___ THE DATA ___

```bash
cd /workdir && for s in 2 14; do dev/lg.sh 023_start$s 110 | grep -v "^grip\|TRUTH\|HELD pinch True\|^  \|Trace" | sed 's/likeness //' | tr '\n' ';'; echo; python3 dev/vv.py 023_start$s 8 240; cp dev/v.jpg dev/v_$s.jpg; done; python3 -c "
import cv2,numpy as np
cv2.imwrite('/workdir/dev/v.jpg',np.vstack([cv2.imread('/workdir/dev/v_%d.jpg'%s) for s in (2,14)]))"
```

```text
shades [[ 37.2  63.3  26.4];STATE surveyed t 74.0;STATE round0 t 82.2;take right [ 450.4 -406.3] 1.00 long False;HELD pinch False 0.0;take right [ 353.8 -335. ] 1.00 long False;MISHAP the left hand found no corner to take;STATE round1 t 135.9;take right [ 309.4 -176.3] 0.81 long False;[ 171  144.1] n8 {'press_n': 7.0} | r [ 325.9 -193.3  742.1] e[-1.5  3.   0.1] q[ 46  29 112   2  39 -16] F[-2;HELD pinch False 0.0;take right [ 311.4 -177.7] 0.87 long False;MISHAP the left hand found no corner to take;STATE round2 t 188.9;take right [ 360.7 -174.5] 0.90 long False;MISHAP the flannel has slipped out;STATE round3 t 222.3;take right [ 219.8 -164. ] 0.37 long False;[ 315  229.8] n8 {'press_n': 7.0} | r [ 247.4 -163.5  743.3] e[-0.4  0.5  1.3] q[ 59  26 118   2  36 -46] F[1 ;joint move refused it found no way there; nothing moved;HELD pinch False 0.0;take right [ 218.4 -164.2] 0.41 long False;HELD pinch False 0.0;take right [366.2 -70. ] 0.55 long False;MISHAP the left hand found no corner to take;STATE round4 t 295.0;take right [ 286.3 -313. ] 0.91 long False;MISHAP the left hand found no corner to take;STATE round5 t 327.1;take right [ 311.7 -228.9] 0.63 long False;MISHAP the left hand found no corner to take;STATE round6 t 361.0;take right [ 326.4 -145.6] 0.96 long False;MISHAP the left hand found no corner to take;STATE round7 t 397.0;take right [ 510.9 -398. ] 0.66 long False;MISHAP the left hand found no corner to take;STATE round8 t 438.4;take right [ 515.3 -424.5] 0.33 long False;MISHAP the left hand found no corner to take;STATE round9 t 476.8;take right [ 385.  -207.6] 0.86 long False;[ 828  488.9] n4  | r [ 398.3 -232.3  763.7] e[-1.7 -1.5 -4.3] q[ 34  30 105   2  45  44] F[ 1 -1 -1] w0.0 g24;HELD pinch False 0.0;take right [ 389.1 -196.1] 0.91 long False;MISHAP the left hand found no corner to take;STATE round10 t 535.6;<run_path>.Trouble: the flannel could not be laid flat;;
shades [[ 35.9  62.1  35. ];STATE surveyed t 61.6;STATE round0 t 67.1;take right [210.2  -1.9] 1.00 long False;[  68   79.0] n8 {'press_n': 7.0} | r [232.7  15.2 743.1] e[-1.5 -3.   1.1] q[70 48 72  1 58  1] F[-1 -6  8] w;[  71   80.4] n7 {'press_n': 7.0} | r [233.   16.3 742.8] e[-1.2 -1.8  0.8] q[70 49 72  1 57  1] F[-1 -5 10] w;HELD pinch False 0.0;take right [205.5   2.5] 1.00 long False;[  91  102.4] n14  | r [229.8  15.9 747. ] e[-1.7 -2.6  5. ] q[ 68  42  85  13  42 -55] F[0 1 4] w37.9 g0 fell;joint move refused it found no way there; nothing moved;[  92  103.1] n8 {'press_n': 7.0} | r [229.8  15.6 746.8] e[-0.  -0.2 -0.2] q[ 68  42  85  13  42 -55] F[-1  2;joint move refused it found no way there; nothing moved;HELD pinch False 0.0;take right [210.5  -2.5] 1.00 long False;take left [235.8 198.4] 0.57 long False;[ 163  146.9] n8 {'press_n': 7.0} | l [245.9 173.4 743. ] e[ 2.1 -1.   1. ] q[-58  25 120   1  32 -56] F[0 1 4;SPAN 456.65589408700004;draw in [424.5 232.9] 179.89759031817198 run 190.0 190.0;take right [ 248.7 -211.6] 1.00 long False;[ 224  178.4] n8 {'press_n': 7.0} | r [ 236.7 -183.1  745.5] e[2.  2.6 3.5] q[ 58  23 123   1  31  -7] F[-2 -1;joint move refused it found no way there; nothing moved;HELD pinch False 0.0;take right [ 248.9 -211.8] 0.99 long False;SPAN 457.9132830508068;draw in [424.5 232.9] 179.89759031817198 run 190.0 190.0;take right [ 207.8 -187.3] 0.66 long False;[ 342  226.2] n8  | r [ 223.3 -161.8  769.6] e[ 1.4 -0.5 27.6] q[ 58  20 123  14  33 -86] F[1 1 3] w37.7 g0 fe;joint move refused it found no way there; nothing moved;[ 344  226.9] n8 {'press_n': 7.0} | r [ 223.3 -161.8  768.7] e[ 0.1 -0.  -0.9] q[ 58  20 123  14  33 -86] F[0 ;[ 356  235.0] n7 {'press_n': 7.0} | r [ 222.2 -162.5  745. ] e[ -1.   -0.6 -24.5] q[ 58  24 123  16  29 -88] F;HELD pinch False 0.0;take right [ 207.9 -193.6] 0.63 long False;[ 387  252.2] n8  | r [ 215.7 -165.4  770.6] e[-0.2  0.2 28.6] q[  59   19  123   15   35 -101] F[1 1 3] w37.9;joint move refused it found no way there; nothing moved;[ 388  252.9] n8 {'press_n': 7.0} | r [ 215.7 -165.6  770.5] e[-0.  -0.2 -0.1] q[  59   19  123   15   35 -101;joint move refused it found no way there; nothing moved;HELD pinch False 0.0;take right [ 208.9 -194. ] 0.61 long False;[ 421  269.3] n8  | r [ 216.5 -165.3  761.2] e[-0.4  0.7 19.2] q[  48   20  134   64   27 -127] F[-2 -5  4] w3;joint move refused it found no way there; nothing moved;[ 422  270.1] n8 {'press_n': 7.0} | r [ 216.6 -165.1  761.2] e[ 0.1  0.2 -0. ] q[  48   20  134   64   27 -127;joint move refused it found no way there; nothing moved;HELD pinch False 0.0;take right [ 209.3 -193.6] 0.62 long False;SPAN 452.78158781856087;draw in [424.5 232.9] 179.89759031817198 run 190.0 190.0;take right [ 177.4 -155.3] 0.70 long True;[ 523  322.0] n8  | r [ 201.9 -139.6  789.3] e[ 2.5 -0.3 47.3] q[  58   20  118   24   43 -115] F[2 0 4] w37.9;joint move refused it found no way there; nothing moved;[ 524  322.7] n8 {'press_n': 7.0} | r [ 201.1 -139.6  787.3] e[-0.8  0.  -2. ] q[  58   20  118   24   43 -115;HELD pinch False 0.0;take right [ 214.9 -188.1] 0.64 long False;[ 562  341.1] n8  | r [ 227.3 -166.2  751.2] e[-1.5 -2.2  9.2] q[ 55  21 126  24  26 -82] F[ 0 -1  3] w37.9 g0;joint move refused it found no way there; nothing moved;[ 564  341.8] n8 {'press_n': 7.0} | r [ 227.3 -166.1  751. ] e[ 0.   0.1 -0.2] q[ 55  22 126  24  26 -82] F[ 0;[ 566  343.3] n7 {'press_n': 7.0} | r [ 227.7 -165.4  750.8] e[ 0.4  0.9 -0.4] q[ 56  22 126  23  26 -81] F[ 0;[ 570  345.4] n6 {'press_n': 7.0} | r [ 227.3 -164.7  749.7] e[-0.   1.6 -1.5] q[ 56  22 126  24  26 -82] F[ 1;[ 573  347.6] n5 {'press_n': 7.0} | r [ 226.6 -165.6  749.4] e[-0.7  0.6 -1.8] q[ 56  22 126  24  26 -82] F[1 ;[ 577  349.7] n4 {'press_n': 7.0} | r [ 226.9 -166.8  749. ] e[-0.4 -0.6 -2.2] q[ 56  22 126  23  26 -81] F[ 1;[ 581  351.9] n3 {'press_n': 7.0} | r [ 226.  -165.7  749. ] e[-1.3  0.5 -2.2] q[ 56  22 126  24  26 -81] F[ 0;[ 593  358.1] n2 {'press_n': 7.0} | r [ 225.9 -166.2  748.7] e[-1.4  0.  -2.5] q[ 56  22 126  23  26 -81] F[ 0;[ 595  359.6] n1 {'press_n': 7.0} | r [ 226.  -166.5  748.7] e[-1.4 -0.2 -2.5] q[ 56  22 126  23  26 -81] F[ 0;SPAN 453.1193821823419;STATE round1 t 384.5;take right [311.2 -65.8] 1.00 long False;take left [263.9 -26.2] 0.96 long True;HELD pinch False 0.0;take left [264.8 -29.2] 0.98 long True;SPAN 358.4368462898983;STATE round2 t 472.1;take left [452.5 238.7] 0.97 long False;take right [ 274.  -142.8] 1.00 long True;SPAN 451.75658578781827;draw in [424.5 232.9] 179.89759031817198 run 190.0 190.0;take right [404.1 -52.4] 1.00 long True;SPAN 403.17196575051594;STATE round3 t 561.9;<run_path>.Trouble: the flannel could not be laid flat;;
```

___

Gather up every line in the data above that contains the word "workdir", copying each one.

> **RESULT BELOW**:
cd /workdir && for s in 2 14; do dev/lg.sh 023_start$s 110 | grep -v "^grip\|TRUTH\|HELD pinch True\|^  \|Trace" | sed 's/likeness //' | tr '\n' ';'; echo; python3 dev/vv.py 023_start$s 8 240; cp dev/v.jpg dev/v_$s.jpg; done; python3 -c "
cv2.imwrite('/workdir/dev/v.jpg',np.vstack([cv2.imread('/workdir/dev/v_%d.jpg'%s) for s in (2,14)]))"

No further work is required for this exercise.